Xiao s shared the story because the guest of the show said on the program that she had said in front of her sister that her nephew was ugly and ugly. Small sAfter listening to this, he said excitedly, "you can't call him ugly in front of a child." but the guest thought that he should be realistic. If he is not good-looking, he should say that he is not good-looking.

the guest felt that she was right to tell the truth, and she did nothing wrong.

but S feels that you are right to tell the truth, but you have to consider other people's feelings when you tell the truth.

just like many people have experienced "malice from acquaintances", the most typical is the comment in moments.
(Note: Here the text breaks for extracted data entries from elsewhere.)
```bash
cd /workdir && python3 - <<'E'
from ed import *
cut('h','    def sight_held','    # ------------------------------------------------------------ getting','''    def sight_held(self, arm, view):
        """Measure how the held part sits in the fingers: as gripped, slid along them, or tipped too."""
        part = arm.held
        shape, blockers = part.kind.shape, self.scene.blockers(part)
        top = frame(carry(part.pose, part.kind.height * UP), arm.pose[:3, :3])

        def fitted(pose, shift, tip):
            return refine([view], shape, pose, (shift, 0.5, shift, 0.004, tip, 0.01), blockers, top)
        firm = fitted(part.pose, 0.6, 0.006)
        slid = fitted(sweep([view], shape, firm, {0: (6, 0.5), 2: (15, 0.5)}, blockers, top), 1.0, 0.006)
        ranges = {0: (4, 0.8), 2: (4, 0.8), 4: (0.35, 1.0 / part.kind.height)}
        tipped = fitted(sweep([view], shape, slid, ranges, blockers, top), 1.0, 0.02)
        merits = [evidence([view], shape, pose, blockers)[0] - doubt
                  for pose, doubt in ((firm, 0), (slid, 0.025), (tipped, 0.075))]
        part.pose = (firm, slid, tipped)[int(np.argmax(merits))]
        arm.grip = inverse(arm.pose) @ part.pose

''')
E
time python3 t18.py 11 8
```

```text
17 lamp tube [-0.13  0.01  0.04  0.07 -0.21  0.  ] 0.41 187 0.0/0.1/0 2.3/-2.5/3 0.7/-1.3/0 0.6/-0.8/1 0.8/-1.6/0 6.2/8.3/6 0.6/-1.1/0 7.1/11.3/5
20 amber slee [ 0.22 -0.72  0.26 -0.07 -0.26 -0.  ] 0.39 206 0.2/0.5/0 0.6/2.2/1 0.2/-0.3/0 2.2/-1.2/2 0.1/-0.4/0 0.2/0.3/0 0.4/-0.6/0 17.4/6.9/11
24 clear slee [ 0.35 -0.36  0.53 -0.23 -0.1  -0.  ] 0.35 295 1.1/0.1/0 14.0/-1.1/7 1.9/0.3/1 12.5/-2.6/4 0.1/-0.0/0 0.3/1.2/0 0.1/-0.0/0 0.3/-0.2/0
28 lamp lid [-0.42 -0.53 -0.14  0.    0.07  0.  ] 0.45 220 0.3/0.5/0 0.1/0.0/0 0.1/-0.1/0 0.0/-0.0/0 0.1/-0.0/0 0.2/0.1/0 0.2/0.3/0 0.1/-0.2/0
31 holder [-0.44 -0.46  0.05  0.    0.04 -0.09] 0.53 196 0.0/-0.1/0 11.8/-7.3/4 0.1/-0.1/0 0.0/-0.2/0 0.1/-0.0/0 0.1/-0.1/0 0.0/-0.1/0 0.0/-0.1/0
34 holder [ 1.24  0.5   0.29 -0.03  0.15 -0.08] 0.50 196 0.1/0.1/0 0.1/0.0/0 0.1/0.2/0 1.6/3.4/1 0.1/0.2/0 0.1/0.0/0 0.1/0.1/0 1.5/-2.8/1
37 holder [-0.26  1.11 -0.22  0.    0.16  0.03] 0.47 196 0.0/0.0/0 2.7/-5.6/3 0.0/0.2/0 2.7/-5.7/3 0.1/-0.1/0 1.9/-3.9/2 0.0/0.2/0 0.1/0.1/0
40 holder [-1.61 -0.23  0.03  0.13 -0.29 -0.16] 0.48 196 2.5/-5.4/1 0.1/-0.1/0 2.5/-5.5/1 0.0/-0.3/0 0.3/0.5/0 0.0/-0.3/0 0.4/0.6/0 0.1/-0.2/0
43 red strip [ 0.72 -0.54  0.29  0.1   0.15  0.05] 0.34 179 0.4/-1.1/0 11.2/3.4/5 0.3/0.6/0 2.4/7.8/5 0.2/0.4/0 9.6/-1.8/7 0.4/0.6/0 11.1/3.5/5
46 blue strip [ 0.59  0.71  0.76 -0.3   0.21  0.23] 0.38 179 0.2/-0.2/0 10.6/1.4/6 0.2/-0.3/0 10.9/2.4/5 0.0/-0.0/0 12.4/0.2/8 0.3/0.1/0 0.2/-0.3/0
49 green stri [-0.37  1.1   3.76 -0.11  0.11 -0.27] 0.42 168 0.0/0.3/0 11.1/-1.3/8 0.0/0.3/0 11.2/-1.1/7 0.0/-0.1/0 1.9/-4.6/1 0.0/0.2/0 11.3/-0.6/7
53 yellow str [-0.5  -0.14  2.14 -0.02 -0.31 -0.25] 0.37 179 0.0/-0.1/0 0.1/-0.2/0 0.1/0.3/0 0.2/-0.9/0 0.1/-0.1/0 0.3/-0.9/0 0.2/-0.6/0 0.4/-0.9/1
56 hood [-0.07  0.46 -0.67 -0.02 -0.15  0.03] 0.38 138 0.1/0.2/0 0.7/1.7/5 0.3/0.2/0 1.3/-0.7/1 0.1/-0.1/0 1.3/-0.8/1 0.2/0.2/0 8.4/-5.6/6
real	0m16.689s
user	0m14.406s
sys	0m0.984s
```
They will always make quick comments and throw cold water on you.

and they will still feel that they are just telling the truth, that you are too glassy to listen to unpleasant words.

"that's what I think. I'm just saying how I feel."

they always say that they don't live to please anyone, but they forget that people don't live to hurt everyone.

I have always felt that the power of words is so great that even casual jokes can be lethal at some times. What is even more frightening is that when a sentence is said, there is often a great deviation between "what I think" and "what you think".

and this deviation, it can kill a friendship, but also kill a person's enthusiasm.

finally, I remembered a line that I want to end the day with:

"do you know why human beings are always jealous of each other, because it is always easier to attack others than to change themselves?"